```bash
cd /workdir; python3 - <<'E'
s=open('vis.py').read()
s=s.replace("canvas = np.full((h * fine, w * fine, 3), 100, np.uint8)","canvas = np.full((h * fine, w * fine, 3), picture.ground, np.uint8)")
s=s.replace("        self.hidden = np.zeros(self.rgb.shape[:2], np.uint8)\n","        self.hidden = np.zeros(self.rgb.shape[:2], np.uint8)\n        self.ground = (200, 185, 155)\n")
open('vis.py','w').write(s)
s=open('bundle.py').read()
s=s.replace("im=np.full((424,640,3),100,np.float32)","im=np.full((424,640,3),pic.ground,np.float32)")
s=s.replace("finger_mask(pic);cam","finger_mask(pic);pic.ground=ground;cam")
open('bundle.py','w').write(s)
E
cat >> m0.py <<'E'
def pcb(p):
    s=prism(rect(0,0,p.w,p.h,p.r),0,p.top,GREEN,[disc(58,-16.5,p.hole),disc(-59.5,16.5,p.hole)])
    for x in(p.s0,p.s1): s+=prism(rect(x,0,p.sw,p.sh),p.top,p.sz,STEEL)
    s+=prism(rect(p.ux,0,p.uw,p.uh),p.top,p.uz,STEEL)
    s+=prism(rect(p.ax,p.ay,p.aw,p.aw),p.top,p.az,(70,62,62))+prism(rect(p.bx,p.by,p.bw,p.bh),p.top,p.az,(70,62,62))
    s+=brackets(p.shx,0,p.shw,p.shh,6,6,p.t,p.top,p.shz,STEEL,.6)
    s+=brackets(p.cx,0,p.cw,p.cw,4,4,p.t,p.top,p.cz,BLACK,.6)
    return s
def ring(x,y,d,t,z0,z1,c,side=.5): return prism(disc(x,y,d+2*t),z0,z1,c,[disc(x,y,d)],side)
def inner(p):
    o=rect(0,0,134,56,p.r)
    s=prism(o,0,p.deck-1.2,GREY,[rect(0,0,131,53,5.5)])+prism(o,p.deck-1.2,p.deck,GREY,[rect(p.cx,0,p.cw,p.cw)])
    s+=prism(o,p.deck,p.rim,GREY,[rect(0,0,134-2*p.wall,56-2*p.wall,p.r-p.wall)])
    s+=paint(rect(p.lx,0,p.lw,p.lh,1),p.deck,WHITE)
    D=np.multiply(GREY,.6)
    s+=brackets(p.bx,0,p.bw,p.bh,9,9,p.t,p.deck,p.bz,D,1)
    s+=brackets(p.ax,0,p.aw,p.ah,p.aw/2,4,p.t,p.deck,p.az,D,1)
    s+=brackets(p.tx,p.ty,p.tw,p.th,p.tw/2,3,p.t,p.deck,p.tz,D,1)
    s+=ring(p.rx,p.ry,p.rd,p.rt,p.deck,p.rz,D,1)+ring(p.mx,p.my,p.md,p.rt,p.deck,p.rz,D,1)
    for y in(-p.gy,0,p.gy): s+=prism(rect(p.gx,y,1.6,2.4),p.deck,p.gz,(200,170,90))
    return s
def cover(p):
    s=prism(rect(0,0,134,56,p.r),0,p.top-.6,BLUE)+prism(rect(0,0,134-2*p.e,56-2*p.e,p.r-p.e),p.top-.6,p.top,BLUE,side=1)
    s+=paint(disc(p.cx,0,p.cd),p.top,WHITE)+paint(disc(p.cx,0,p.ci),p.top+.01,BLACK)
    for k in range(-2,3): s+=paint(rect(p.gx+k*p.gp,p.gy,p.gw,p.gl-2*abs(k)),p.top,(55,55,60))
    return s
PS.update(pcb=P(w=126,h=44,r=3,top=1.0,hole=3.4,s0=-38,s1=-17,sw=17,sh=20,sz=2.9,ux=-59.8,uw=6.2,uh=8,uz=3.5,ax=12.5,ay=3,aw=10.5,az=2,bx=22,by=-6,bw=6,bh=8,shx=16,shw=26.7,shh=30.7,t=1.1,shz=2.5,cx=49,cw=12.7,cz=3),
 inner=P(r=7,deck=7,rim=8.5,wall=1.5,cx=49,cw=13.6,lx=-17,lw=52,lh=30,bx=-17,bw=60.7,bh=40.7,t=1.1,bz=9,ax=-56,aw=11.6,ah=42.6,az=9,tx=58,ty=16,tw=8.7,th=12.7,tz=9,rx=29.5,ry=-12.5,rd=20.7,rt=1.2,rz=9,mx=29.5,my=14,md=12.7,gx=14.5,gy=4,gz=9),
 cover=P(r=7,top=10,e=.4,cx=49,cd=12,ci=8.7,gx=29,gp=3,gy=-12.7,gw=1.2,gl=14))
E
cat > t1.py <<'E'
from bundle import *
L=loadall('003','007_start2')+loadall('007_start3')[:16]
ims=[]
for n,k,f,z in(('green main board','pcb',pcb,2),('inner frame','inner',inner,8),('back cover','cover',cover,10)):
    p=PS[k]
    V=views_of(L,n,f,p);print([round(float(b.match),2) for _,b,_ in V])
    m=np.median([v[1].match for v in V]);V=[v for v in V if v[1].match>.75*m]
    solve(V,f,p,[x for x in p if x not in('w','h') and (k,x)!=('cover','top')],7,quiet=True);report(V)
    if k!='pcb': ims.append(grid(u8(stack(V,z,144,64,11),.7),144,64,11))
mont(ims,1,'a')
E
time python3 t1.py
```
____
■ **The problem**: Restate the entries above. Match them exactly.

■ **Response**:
```bash
cd /workdir; python3 - <<'E'
s=open('vis.py').read()
s=s.replace("canvas = np.full((h * fine, w * fine, 3), 100, np.uint8)","canvas = np.full((h * fine, w * fine, 3), picture.ground, np.uint8)")
s=s.replace("        self.hidden = np.zeros(self.rgb.shape[:2], np.uint8)\n","        self.hidden = np.zeros(self.rgb.shape[:2], np.uint8)\n        self.ground = (200, 185, 155)\n")
open('vis.py','w').write(s)
s=open('bundle.py').read()
s=s.replace("im=np.full((424,640,3),100,np.float32)","im=np.full((424,640,3),pic.ground,np.float32)")
s=s.replace("finger_mask(pic);cam","finger_mask(pic);pic.ground=ground;cam")
open('bundle.py','w').write(s)
E
cat >> m0.py <<'E'
def pcb(p):
    s=prism(rect(0,0,p.w,p.h,p.r),0,p.top,GREEN,[disc(58,-16.5,p.hole),disc(-59.5,16.5,p.hole)])
    for x in(p.s0,p.s1): s+=prism(rect(x,0,p.sw,p.sh),p.top,p.sz,STEEL)
    s+=prism(rect(p.ux,0,p.uw,p.uh),p.top,p.uz,STEEL)
    s+=prism(rect(p.ax,p.ay,p.aw,p.aw),p.top,p.az,(70,62,62))+prism(rect(p.bx,p.by,p.bw,p.bh),p.top,p.az,(70,62,62))
    s+=brackets(p.shx,0,p.shw,p.shh,6,6,p.t,p.top,p.shz,STEEL,.6)
    s+=brackets(p.cx,0,p.cw,p.cw,4,4,p.t,p.top,p.cz,BLACK,.6)
    return s
def ring(x,y,d,t,z0,z1,c,side=.5): return prism(disc(x,y,d+2*t),z0,z1,c,[disc(x,y,d)],side)
def inner(p):
    o=rect(0,0,134,56,p.r)
    s=prism(o,0,p.deck-1.2,GREY,[rect(0,0,131,53,5.5)])+prism(o,p.deck-1.2,p.deck,GREY,[rect(p.cx,0,p.cw,p.cw)])
    s+=prism(o,p.deck,p.rim,GREY,[rect(0,0,134-2*p.wall,56-2*p.wall,p.r-p.wall)])
    s+=paint(rect(p.lx,0,p.lw,p.lh,1),p.deck,WHITE)
    D=np.multiply(GREY,.6)
    s+=brackets(p.bx,0,p.bw,p.bh,9,9,p.t,p.deck,p.bz,D,1)
    s+=brackets(p.ax,0,p.aw,p.ah,p.aw/2,4,p.t,p.deck,p.az,D,1)
    s+=brackets(p.tx,p.ty,p.tw,p.th,p.tw/2,3,p.t,p.deck,p.tz,D,1)
    s+=ring(p.rx,p.ry,p.rd,p.rt,p.deck,p.rz,D,1)+ring(p.mx,p.my,p.md,p.rt,p.deck,p.rz,D,1)
    for y in(-p.gy,0,p.gy): s+=prism(rect(p.gx,y,1.6,2.4),p.deck,p.gz,(200,170,90))
    return s
def cover(p):
    s=prism(rect(0,0,134,56,p.r),0,p.top-.6,BLUE)+prism(rect(0,0,134-2*p.e,56-2*p.e,p.r-p.e),p.top-.6,p.top,BLUE,side=1)
    s+=paint(disc(p.cx,0,p.cd),p.top,WHITE)+paint(disc(p.cx,0,p.ci),p.top+.01,BLACK)
    for k in range(-2,3): s+=paint(rect(p.gx+k*p.gp,p.gy,p.gw,p.gl-2*abs(k)),p.top,(55,55,60))
    return s
PS.update(pcb=P(w=126,h=44,r=3,top=1.0,hole=3.4,s0=-38,s1=-17,sw=17,sh=20,sz=2.9,ux=-59.8,uw=6.2,uh=8,uz=3.5,ax=12.5,ay=3,aw=10.5,az=2,bx=22,by=-6,bw=6,bh=8,shx=16,shw=26.7,shh=30.7,t=1.1,shz=2.5,cx=49,cw=12.7,cz=3),
 inner=P(r=7,deck=7,rim=8.5,wall=1.5,cx=49,cw=13.6,lx=-17,lw=52,lh=30,bx=-17,bw=60.7,bh=40.7,t=1.1,bz=9,ax=-56,aw=11.6,ah=42.6,az=9,tx=58,ty=16,tw=8.7,th=12.7,tz=9,rx=29.5,ry=-12.5,rd=20.7,rt=1.2,rz=9,mx=29.5,my=14,md=12.7,gx=14.5,gy=4,gz=9),
 cover=P(r=7,top=10,e=.4,cx=49,cd=12,ci=8.7,gx=29,gp=3,gy=-12.7,gw=1.2,gl=14))
E
cat > t1.py <<'E'
from bundle import *
L=loadall('003','007_start2')+loadall('007_start3')[:16]
ims=[]
for n,k,f,z in(('green main board','pcb',pcb,2),('inner frame','inner',inner,8),('back cover','cover',cover,10)):
    p=PS[k]
    V=views_of(L,n,f,p);print([round(float(b.match),2) for _,b,_ in V])
    m=np.median([v[1].match for v in V]);V=[v for v in V if v[1].match>.75*m]
    solve(V,f,p,[x for x in p if x not in('w','h') and (k,x)!=('cover','top')],7,quiet=True);report(V)
    if k!='pcb': ims.append(grid(u8(stack(V,z,144,64,11),.7),144,64,11))
mont(ims,1,'a')
E
time python3 t1.py
```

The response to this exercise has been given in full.